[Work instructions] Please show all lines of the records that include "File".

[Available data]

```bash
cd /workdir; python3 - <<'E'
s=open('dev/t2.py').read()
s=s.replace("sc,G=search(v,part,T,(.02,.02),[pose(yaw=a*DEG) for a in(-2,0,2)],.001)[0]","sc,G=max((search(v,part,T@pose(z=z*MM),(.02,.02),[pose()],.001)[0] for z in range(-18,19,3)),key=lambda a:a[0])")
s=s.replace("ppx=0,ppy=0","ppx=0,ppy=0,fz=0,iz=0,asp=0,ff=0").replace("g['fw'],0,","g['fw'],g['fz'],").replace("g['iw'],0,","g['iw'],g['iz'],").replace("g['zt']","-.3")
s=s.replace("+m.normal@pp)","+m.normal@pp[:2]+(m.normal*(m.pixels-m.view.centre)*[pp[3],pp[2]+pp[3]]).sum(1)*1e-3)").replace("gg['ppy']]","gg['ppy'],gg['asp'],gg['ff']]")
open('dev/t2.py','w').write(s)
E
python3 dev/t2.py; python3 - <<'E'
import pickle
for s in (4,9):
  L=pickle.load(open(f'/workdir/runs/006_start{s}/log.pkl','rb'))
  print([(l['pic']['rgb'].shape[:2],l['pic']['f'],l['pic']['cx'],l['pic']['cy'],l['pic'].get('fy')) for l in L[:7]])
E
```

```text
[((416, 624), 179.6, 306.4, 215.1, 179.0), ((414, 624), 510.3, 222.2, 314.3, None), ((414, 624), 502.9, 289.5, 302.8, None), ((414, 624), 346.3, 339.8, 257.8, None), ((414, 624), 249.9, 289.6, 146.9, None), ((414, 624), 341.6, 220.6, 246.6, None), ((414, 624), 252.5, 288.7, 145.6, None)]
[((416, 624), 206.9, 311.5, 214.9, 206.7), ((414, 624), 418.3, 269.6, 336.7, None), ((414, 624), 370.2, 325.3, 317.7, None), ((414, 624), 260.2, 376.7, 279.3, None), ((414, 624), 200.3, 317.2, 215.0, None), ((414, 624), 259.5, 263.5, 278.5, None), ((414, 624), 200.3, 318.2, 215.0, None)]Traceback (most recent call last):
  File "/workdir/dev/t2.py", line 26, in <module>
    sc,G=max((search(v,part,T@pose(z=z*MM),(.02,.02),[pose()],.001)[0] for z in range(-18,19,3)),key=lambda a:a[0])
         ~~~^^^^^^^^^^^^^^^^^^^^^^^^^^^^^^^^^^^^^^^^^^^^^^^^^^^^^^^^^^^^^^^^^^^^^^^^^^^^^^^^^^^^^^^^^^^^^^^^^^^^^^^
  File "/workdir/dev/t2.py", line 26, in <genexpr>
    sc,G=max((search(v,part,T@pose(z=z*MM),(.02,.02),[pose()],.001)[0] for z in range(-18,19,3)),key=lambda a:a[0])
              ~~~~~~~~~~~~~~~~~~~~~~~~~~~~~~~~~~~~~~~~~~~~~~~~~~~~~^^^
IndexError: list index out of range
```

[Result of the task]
  File "/workdir/dev/t2.py", line 26, in <module>
  File "/workdir/dev/t2.py", line 26, in <genexpr>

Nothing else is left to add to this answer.